# Given that $\sec \theta = k,\,|k| \ge 1$, express the following in terms of $k$

$\sec \theta = k,\,|k| \ge 1$ and that $\theta$ is obtuse, express in terms of $k$:

(1) $\cos \theta$

(2) ${\tan ^2}\theta$

(3) $\cot \theta$

(4) $\csc \theta$

My attempt:

(1) $\cos \theta = \dfrac{1}{k}$

(2) ${\tan ^2}\theta = {k^2} - 1$

(3) $\dfrac{-1}{\sqrt{k^2 - 1}}$

(4) $\csc \theta = \dfrac{k}{\sqrt{k^2 - 1}}$

My answers to (1) and (4) are wrong, can anyone tell me why this is?
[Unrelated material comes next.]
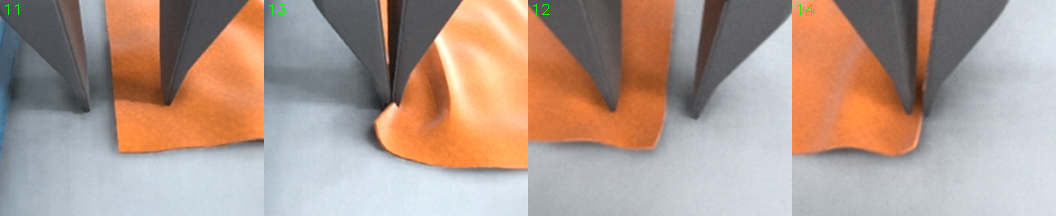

Isn't cosine meant to be negative if the angle lies in the second quadrant (i.e. obtuse)? And shouldn't sine (and therefore csc) be positive in the obtuse angle range?

Thanks

• – Amzoti Jun 3 '13 at 12:43
• Oh sorry, I didnt notice I had asked this before, thank you! – seeker Jun 3 '13 at 14:22

## 1 Answer

Your answer to (1) is correct: the cosine is the reciprocal of the secant. So are your answers to (2) and (3).

The cosecant should be positive in the second quadrant; therefore the answer is $$\csc\theta= \frac{-k}{\sqrt{k^2-1}},$$ which is positive, since $k$ is negative.